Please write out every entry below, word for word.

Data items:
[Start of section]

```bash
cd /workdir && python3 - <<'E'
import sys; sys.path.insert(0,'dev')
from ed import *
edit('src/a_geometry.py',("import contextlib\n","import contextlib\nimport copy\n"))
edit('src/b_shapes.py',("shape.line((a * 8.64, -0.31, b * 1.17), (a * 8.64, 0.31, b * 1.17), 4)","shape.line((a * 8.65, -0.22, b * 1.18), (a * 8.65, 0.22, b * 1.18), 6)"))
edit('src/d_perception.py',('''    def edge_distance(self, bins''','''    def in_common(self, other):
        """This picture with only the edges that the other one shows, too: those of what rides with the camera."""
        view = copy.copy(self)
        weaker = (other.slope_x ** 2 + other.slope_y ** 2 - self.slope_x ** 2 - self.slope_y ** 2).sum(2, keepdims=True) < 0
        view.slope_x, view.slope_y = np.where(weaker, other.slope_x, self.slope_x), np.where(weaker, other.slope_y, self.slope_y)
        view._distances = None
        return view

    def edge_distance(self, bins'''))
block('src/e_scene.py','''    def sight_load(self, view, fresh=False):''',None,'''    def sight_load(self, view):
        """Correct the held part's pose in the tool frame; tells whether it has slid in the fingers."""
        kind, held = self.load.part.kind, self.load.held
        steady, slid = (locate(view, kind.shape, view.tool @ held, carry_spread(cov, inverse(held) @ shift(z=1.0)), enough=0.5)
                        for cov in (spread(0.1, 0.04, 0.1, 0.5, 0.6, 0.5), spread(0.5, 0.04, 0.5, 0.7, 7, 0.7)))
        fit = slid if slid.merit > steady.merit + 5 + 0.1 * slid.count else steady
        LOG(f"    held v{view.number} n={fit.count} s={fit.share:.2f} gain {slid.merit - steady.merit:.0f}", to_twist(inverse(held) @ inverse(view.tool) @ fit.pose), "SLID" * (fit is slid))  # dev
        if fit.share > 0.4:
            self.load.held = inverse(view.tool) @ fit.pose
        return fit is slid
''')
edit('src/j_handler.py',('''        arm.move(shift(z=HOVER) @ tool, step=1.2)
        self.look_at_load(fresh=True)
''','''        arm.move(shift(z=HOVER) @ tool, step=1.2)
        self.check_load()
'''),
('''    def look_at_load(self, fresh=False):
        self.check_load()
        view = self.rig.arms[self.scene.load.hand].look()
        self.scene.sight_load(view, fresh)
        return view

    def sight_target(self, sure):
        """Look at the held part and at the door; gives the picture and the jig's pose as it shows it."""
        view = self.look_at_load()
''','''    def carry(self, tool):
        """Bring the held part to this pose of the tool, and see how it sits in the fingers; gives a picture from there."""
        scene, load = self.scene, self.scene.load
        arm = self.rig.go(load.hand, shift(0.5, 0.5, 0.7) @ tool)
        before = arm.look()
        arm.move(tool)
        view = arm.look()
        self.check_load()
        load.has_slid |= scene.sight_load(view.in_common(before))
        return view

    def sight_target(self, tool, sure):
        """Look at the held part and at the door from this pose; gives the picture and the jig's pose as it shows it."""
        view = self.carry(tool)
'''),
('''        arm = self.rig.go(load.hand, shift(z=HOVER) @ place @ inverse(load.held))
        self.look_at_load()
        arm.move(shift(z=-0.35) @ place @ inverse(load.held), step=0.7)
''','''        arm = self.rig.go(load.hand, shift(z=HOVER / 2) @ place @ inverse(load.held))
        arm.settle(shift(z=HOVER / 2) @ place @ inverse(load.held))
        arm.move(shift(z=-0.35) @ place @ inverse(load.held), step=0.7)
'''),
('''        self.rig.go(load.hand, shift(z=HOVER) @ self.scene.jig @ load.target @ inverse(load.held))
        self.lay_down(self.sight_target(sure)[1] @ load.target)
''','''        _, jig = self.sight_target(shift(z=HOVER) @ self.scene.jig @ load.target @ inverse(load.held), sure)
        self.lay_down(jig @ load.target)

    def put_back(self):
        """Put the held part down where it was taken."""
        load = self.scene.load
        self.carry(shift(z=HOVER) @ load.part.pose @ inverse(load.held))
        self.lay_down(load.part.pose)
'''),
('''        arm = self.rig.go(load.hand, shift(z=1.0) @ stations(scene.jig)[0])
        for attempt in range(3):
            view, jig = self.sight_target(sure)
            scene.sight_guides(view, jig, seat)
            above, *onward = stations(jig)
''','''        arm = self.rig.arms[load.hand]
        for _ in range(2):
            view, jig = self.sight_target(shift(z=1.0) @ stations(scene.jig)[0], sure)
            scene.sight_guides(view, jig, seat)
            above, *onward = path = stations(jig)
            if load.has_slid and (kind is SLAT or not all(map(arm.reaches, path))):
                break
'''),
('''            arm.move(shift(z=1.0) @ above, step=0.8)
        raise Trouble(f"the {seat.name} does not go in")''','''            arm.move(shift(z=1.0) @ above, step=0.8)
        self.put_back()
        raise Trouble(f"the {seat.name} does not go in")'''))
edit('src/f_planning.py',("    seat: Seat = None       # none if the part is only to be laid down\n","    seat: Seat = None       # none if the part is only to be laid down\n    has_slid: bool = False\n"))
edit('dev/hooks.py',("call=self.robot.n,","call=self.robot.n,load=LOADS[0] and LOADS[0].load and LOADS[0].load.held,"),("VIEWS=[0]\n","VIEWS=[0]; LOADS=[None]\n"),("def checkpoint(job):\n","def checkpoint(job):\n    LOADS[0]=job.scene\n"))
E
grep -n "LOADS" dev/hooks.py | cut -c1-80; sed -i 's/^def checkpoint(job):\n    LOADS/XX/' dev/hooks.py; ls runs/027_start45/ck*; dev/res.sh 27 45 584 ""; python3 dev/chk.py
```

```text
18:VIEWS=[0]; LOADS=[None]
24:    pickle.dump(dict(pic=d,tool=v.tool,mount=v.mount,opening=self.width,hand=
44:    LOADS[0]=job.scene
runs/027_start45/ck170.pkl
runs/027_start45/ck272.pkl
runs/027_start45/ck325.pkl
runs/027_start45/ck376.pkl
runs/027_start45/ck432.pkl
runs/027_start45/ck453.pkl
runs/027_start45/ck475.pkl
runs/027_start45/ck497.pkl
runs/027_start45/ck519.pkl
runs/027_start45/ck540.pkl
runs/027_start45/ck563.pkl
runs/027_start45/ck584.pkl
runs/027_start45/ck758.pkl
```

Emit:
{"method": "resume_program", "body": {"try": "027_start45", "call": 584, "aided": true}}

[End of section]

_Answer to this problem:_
```bash
cd /workdir && python3 - <<'E'
import sys; sys.path.insert(0,'dev')
from ed import *
edit('src/a_geometry.py',("import contextlib\n","import contextlib\nimport copy\n"))
edit('src/b_shapes.py',("shape.line((a * 8.64, -0.31, b * 1.17), (a * 8.64, 0.31, b * 1.17), 4)","shape.line((a * 8.65, -0.22, b * 1.18), (a * 8.65, 0.22, b * 1.18), 6)"))
edit('src/d_perception.py',('''    def edge_distance(self, bins''','''    def in_common(self, other):
        """This picture with only the edges that the other one shows, too: those of what rides with the camera."""
        view = copy.copy(self)
        weaker = (other.slope_x ** 2 + other.slope_y ** 2 - self.slope_x ** 2 - self.slope_y ** 2).sum(2, keepdims=True) < 0
        view.slope_x, view.slope_y = np.where(weaker, other.slope_x, self.slope_x), np.where(weaker, other.slope_y, self.slope_y)
        view._distances = None
        return view

    def edge_distance(self, bins'''))
block('src/e_scene.py','''    def sight_load(self, view, fresh=False):''',None,'''    def sight_load(self, view):
        """Correct the held part's pose in the tool frame; tells whether it has slid in the fingers."""
        kind, held = self.load.part.kind, self.load.held
        steady, slid = (locate(view, kind.shape, view.tool @ held, carry_spread(cov, inverse(held) @ shift(z=1.0)), enough=0.5)
                        for cov in (spread(0.1, 0.04, 0.1, 0.5, 0.6, 0.5), spread(0.5, 0.04, 0.5, 0.7, 7, 0.7)))
        fit = slid if slid.merit > steady.merit + 5 + 0.1 * slid.count else steady
        LOG(f"    held v{view.number} n={fit.count} s={fit.share:.2f} gain {slid.merit - steady.merit:.0f}", to_twist(inverse(held) @ inverse(view.tool) @ fit.pose), "SLID" * (fit is slid))  # dev
        if fit.share > 0.4:
            self.load.held = inverse(view.tool) @ fit.pose
        return fit is slid
''')
edit('src/j_handler.py',('''        arm.move(shift(z=HOVER) @ tool, step=1.2)
        self.look_at_load(fresh=True)
''','''        arm.move(shift(z=HOVER) @ tool, step=1.2)
        self.check_load()
'''),
('''    def look_at_load(self, fresh=False):
        self.check_load()
        view = self.rig.arms[self.scene.load.hand].look()
        self.scene.sight_load(view, fresh)
        return view

    def sight_target(self, sure):
        """Look at the held part and at the door; gives the picture and the jig's pose as it shows it."""
        view = self.look_at_load()
''','''    def carry(self, tool):
        """Bring the held part to this pose of the tool, and see how it sits in the fingers; gives a picture from there."""
        scene, load = self.scene, self.scene.load
        arm = self.rig.go(load.hand, shift(0.5, 0.5, 0.7) @ tool)
        before = arm.look()
        arm.move(tool)
        view = arm.look()
        self.check_load()
        load.has_slid |= scene.sight_load(view.in_common(before))
        return view

    def sight_target(self, tool, sure):
        """Look at the held part and at the door from this pose; gives the picture and the jig's pose as it shows it."""
        view = self.carry(tool)
'''),
('''        arm = self.rig.go(load.hand, shift(z=HOVER) @ place @ inverse(load.held))
        self.look_at_load()
        arm.move(shift(z=-0.35) @ place @ inverse(load.held), step=0.7)
''','''        arm = self.rig.go(load.hand, shift(z=HOVER / 2) @ place @ inverse(load.held))
        arm.settle(shift(z=HOVER / 2) @ place @ inverse(load.held))
        arm.move(shift(z=-0.35) @ place @ inverse(load.held), step=0.7)
'''),
('''        self.rig.go(load.hand, shift(z=HOVER) @ self.scene.jig @ load.target @ inverse(load.held))
        self.lay_down(self.sight_target(sure)[1] @ load.target)
''','''        _, jig = self.sight_target(shift(z=HOVER) @ self.scene.jig @ load.target @ inverse(load.held), sure)
        self.lay_down(jig @ load.target)

    def put_back(self):
        """Put the held part down where it was taken."""
        load = self.scene.load
        self.carry(shift(z=HOVER) @ load.part.pose @ inverse(load.held))
        self.lay_down(load.part.pose)
'''),
('''        arm = self.rig.go(load.hand, shift(z=1.0) @ stations(scene.jig)[0])
        for attempt in range(3):
            view, jig = self.sight_target(sure)
            scene.sight_guides(view, jig, seat)
            above, *onward = stations(jig)
''','''        arm = self.rig.arms[load.hand]
        for _ in range(2):
            view, jig = self.sight_target(shift(z=1.0) @ stations(scene.jig)[0], sure)
            scene.sight_guides(view, jig, seat)
            above, *onward = path = stations(jig)
            if load.has_slid and (kind is SLAT or not all(map(arm.reaches, path))):
                break
'''),
('''            arm.move(shift(z=1.0) @ above, step=0.8)
        raise Trouble(f"the {seat.name} does not go in")''','''            arm.move(shift(z=1.0) @ above, step=0.8)
        self.put_back()
        raise Trouble(f"the {seat.name} does not go in")'''))
edit('src/f_planning.py',("    seat: Seat = None       # none if the part is only to be laid down\n","    seat: Seat = None       # none if the part is only to be laid down\n    has_slid: bool = False\n"))
edit('dev/hooks.py',("call=self.robot.n,","call=self.robot.n,load=LOADS[0] and LOADS[0].load and LOADS[0].load.held,"),("VIEWS=[0]\n","VIEWS=[0]; LOADS=[None]\n"),("def checkpoint(job):\n","def checkpoint(job):\n    LOADS[0]=job.scene\n"))
E
grep -n "LOADS" dev/hooks.py | cut -c1-80; sed -i 's/^def checkpoint(job):\n    LOADS/XX/' dev/hooks.py; ls runs/027_start45/ck*; dev/res.sh 27 45 584 ""; python3 dev/chk.py
```

```text
18:VIEWS=[0]; LOADS=[None]
24:    pickle.dump(dict(pic=d,tool=v.tool,mount=v.mount,opening=self.width,hand=
44:    LOADS[0]=job.scene
runs/027_start45/ck170.pkl
runs/027_start45/ck272.pkl
runs/027_start45/ck325.pkl
runs/027_start45/ck376.pkl
runs/027_start45/ck432.pkl
runs/027_start45/ck453.pkl
runs/027_start45/ck475.pkl
runs/027_start45/ck497.pkl
runs/027_start45/ck519.pkl
runs/027_start45/ck540.pkl
runs/027_start45/ck563.pkl
runs/027_start45/ck584.pkl
runs/027_start45/ck758.pkl
```

Emit:
{"method": "resume_program", "body": {"try": "027_start45", "call": 584, "aided": true}}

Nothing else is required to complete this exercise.